A bi-national team of researchers led by University of California, San Diego School of Medicine have discovered that active syphilis infections are significantly greater in female sex workers who inject drugs and share needles than those who don’t. The findings suggest that injection drug use may play as big a role as risky sexual behavior in the transmission of syphilis. It may also exacerbate the spread of both HIV and syphilis, as syphilis is frequently a co-factor for HIV infection.
The study, headed by Thomas L. Patterson, MD, of UCSD’s Department of Psychiatry and the Veterans Administration Health Care System, San Diego, was published in the journal Addiction. It focuses on female sex workers in the U.S./Mexico border towns of Tijuana and Ciudad Juarez, which are adjacent to San Diego, California and El Paso, Texas, respectively. Female sex workers operate legally in these two cities which lie on major drug trafficking routes.

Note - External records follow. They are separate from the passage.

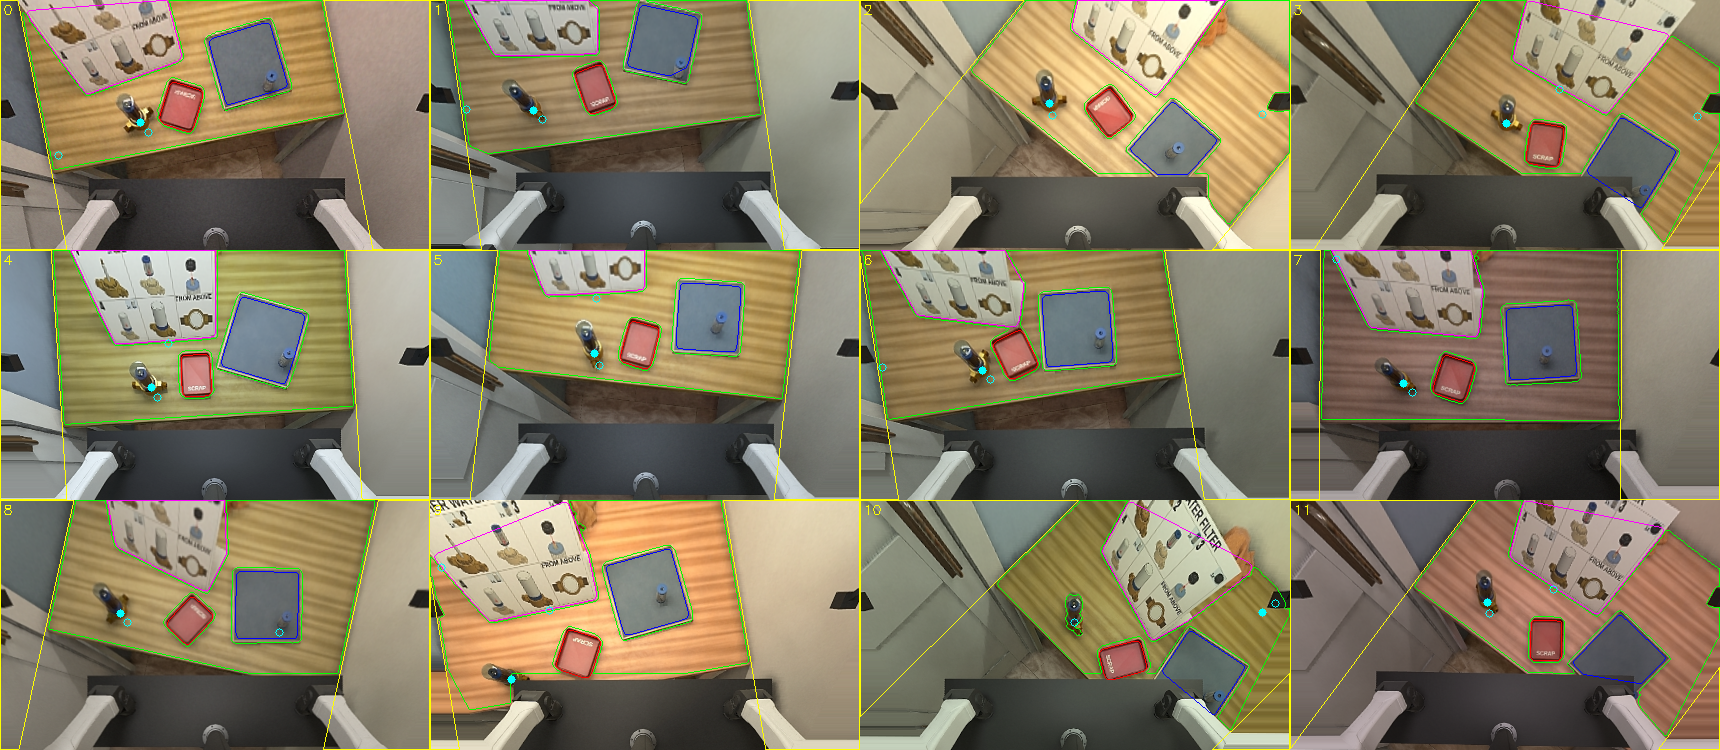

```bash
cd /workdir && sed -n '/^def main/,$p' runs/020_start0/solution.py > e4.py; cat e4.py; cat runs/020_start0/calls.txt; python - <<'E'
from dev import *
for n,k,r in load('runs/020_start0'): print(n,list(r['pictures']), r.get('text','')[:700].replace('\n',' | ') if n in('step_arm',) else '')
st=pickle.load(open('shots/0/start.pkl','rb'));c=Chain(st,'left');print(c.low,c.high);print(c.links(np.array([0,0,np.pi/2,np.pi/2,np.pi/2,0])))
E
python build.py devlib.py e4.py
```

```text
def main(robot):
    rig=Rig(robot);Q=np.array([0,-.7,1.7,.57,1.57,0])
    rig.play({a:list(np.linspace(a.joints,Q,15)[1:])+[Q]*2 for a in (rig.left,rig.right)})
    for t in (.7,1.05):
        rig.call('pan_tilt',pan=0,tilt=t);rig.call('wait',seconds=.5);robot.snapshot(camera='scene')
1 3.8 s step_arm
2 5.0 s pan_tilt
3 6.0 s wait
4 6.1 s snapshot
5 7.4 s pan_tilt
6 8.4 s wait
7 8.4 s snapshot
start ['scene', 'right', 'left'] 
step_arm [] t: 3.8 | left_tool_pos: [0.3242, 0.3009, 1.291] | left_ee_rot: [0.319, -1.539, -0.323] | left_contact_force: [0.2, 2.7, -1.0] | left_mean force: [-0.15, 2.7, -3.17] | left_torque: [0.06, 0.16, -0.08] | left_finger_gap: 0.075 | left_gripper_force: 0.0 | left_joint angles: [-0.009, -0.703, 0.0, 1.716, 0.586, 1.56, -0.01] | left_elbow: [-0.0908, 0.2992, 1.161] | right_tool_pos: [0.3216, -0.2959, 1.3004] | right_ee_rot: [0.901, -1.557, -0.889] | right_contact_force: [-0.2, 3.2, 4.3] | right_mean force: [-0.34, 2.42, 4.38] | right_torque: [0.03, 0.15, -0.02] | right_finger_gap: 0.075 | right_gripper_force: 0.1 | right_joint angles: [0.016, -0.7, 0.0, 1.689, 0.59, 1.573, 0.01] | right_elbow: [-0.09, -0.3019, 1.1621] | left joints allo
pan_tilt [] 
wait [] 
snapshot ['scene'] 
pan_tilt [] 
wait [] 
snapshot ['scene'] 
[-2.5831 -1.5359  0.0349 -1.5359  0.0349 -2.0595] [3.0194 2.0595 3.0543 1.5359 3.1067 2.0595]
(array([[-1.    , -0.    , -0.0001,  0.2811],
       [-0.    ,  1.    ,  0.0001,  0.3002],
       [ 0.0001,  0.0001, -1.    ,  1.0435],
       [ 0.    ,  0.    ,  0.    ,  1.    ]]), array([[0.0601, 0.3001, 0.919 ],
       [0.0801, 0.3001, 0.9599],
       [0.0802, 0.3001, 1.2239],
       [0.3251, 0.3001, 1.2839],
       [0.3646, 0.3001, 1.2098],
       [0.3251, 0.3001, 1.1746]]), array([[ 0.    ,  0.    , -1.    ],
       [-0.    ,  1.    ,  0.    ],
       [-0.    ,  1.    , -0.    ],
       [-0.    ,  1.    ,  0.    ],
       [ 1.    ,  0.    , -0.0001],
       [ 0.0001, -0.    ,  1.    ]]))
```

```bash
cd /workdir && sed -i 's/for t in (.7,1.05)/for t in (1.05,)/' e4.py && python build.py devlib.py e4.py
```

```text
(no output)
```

In collaboration with Mexican researchers, UCSD investigators interviewed just over 900 female sex workers to determine their socio-demographics, condom and substance use, and male client characteristics. These women were also tested for HIV and sexually transmitted diseases (STDs). The researchers found that female sex workers who did not have HIV, but tested positive for active syphilis infection, were more likely to inject drugs, use illegal drugs before or during sex in the past month, and have U.S. clients who had higher rates of drug-using, including injection, behavior.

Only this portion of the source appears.